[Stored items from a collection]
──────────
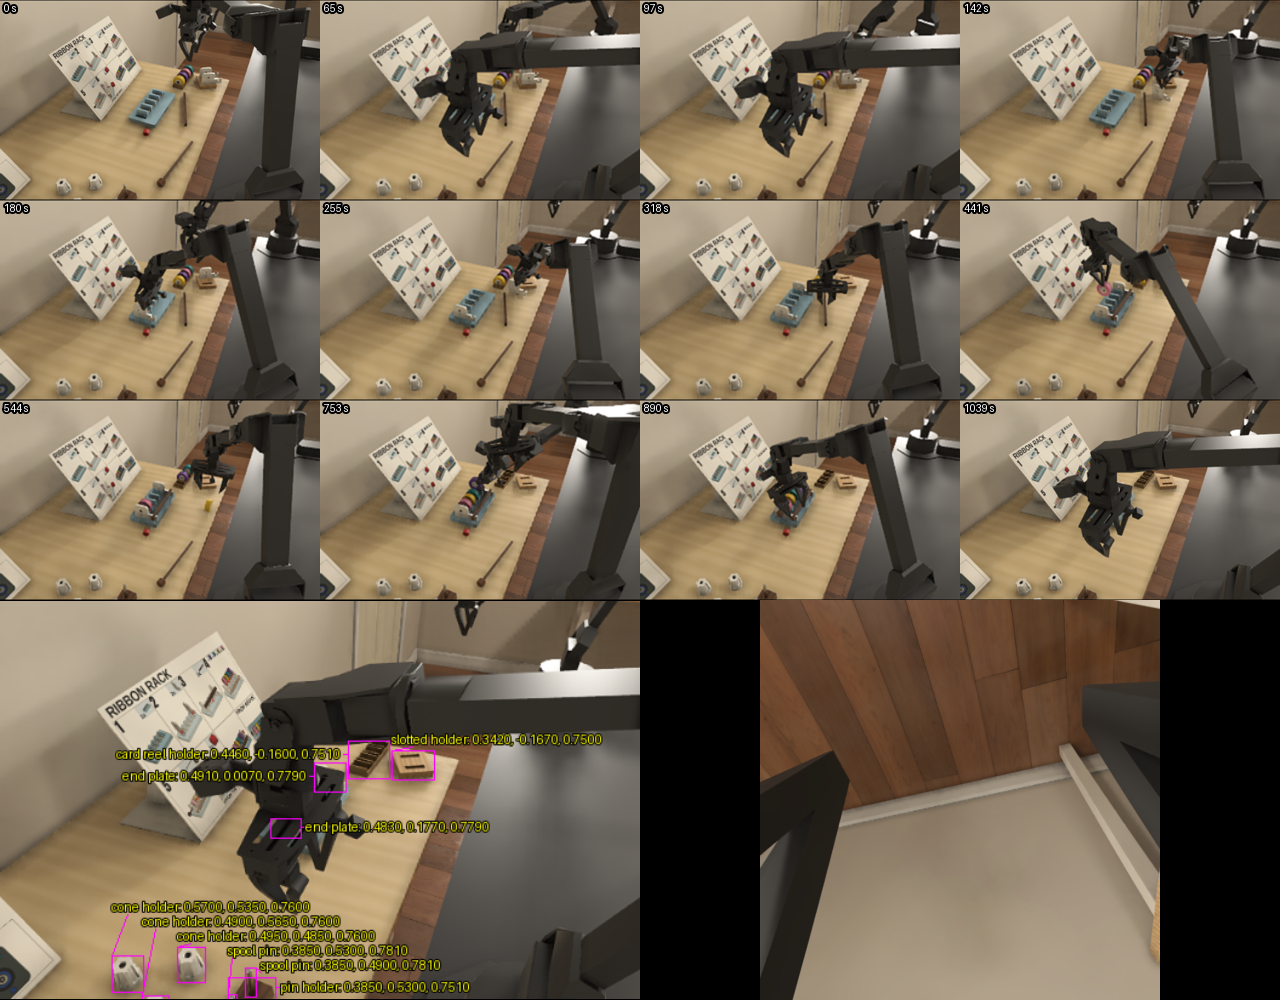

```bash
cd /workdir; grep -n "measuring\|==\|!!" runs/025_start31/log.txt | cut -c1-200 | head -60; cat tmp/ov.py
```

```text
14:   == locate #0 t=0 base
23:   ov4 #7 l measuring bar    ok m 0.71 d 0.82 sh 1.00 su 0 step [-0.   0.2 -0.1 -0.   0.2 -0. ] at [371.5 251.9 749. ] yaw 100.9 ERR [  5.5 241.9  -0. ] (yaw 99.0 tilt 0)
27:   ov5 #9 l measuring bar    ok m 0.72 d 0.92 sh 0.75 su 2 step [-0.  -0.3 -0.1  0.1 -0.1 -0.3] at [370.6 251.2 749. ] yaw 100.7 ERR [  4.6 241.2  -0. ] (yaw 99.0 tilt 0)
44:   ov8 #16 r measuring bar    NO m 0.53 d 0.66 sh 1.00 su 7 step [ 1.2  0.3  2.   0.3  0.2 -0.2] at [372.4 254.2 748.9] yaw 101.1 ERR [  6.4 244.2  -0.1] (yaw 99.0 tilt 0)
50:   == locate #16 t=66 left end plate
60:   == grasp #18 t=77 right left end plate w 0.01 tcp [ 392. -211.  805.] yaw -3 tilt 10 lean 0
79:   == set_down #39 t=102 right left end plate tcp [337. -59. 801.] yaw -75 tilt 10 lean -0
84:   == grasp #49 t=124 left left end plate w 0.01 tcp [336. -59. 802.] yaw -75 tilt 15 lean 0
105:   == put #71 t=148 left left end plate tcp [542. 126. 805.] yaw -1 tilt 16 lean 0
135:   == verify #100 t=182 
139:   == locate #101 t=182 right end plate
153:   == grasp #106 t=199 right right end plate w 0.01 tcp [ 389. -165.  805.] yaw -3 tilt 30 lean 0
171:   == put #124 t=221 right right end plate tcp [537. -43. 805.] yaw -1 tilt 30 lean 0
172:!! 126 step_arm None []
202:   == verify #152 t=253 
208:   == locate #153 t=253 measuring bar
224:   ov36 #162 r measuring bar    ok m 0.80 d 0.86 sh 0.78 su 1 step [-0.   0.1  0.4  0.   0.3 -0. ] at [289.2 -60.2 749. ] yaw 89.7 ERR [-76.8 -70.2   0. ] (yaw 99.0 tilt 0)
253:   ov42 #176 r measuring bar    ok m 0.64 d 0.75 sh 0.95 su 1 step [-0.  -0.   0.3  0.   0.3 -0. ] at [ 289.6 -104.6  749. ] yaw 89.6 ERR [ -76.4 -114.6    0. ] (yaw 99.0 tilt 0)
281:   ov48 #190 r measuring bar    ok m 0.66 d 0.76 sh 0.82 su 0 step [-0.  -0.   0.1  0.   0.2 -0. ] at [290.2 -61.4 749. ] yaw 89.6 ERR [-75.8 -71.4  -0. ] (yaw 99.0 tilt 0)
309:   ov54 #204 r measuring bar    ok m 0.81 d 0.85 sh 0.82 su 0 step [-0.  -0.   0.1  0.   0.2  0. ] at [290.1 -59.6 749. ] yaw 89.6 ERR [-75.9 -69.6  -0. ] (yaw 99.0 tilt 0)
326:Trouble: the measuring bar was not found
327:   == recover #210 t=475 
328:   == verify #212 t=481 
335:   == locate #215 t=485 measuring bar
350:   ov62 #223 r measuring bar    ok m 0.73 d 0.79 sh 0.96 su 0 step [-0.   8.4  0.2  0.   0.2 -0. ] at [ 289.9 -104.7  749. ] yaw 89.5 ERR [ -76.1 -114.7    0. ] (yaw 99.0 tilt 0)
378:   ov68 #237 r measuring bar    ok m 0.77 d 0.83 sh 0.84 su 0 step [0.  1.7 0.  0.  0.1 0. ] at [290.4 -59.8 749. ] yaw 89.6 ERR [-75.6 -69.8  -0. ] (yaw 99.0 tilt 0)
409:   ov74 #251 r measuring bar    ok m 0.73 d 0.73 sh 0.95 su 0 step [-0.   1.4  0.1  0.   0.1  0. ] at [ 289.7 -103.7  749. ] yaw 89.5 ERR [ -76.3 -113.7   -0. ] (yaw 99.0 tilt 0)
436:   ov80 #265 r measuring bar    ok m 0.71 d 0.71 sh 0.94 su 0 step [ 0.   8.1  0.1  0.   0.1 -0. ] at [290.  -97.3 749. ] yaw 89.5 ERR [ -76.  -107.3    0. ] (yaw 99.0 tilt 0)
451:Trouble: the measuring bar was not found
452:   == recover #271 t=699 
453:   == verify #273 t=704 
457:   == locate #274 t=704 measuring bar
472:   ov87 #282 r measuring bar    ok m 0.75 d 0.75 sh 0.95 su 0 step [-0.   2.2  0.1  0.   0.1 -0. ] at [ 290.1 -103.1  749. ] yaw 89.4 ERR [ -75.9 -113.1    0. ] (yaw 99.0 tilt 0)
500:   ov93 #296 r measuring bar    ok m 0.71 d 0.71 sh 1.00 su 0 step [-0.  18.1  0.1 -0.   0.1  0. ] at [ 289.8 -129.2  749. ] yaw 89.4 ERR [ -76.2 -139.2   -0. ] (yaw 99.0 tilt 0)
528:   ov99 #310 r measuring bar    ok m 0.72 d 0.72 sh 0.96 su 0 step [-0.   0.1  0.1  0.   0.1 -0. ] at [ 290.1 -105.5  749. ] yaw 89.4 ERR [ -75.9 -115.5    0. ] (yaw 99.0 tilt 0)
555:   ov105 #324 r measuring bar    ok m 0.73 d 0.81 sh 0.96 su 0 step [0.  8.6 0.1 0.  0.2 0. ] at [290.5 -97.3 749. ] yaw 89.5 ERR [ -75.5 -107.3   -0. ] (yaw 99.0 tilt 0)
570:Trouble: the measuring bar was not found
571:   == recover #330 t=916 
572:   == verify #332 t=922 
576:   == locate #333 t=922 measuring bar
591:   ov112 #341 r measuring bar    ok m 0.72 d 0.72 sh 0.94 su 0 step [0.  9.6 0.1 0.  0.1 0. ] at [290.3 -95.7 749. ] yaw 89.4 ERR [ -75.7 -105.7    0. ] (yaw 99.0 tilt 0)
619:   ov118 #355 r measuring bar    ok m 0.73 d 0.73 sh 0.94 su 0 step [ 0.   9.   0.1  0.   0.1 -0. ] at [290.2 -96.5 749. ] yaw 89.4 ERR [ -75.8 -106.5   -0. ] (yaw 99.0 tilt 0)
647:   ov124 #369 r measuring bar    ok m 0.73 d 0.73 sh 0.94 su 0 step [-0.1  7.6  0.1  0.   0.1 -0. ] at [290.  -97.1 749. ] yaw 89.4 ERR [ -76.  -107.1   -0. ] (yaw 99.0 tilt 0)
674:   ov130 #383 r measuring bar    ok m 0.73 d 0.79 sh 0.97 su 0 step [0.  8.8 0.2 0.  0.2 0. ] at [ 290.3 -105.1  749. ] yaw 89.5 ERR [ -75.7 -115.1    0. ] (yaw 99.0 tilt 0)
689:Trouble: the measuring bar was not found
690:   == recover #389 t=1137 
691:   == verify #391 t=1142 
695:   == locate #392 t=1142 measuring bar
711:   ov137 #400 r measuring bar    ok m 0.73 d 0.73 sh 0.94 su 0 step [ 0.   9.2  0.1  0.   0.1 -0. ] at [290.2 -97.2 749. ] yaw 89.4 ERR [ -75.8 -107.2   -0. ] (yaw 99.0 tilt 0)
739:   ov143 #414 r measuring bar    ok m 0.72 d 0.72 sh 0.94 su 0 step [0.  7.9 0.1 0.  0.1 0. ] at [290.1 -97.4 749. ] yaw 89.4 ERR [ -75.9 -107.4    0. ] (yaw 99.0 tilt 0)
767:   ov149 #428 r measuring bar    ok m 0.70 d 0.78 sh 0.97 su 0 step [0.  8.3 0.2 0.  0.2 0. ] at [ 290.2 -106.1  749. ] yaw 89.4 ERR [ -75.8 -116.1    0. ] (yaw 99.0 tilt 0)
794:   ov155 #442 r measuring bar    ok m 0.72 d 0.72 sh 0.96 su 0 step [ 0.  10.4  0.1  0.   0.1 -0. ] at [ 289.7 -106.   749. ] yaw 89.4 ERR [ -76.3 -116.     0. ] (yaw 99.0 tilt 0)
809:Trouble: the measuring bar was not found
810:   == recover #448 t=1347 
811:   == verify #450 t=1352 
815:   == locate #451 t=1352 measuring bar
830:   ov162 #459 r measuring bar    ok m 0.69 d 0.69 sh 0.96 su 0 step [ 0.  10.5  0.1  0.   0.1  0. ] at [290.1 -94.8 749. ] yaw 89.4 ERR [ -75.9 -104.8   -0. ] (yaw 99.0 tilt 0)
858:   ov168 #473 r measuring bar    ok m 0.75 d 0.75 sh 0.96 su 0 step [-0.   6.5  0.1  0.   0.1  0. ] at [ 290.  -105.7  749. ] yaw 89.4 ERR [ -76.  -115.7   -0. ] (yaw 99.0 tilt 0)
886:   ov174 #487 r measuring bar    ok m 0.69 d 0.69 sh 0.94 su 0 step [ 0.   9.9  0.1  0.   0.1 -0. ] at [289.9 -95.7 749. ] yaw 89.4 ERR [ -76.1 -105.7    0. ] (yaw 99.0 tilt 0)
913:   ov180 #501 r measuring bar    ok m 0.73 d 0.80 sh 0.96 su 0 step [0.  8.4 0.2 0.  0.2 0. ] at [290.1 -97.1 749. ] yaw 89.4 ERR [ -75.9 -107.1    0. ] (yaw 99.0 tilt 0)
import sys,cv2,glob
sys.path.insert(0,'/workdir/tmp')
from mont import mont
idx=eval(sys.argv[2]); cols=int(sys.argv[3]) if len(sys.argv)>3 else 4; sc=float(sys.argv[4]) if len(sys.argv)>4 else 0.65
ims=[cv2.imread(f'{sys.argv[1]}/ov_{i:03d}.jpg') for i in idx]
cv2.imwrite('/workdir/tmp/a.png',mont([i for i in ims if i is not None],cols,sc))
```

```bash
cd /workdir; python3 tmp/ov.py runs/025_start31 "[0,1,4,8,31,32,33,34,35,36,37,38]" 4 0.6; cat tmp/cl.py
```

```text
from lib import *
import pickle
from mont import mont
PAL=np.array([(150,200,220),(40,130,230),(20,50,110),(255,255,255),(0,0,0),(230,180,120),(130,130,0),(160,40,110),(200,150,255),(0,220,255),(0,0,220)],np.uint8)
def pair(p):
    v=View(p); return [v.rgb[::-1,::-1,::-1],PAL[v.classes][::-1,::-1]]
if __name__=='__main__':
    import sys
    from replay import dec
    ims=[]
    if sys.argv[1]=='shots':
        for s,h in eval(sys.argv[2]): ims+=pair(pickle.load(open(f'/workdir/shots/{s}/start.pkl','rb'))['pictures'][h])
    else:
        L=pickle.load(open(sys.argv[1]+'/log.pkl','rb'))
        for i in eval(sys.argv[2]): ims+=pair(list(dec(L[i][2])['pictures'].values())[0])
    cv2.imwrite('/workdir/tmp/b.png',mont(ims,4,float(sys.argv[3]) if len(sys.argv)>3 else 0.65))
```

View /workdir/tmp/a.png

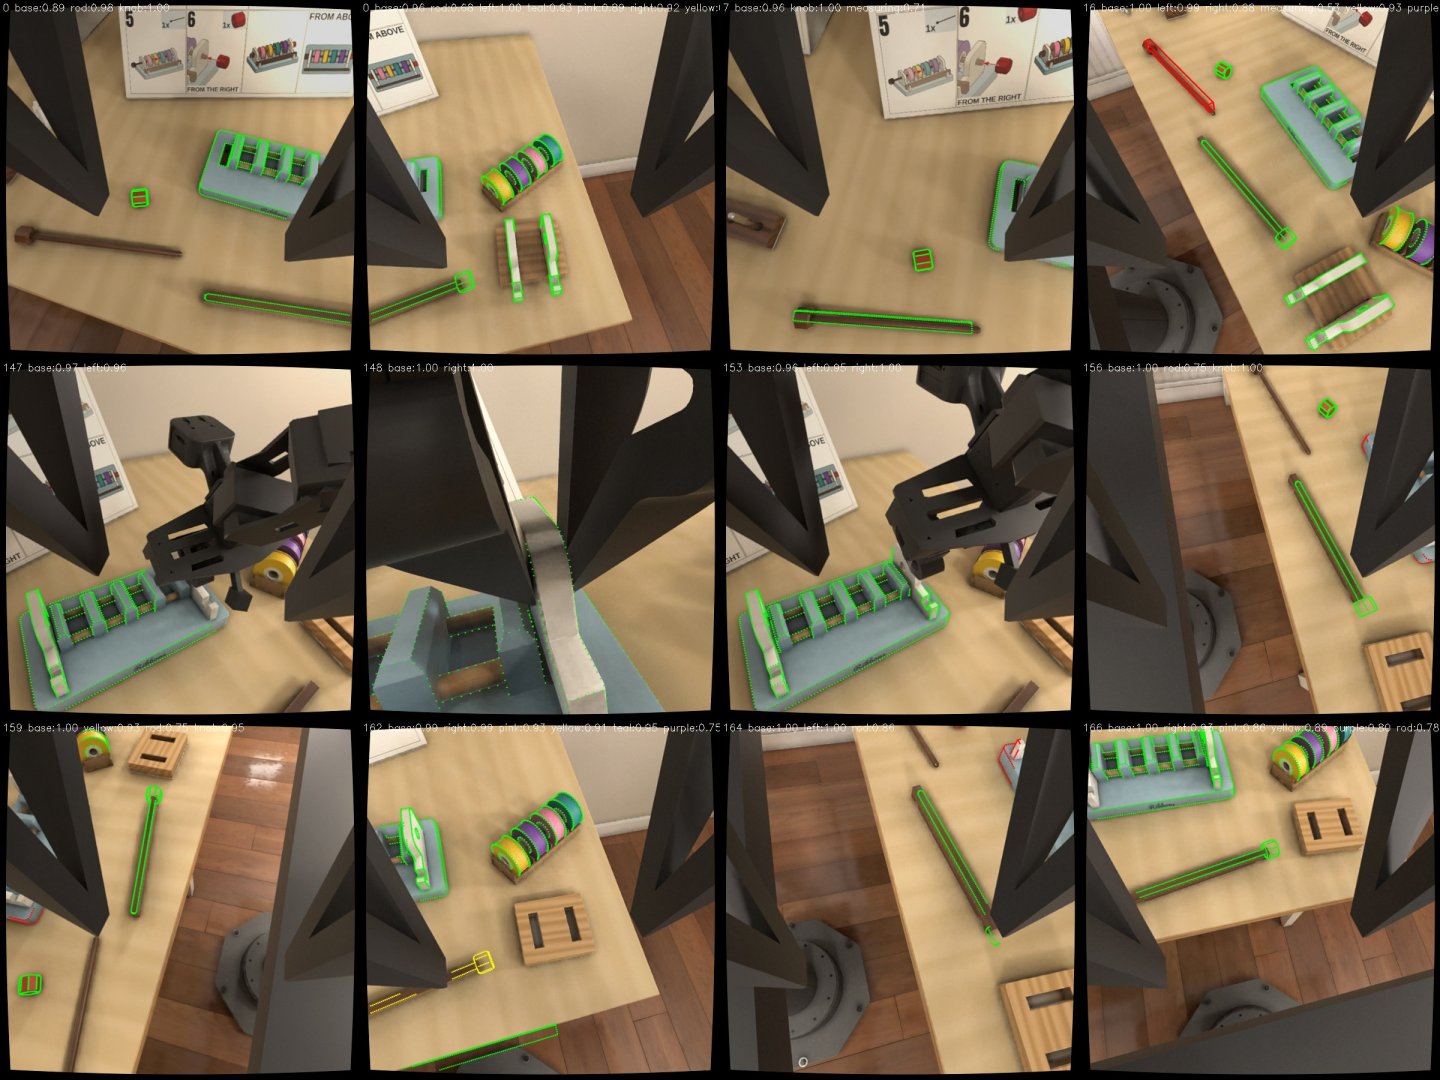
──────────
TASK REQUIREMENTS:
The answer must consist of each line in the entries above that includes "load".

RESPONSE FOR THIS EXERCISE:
        for s,h in eval(sys.argv[2]): ims+=pair(pickle.load(open(f'/workdir/shots/{s}/start.pkl','rb'))['pictures'][h])
        L=pickle.load(open(sys.argv[1]+'/log.pkl','rb'))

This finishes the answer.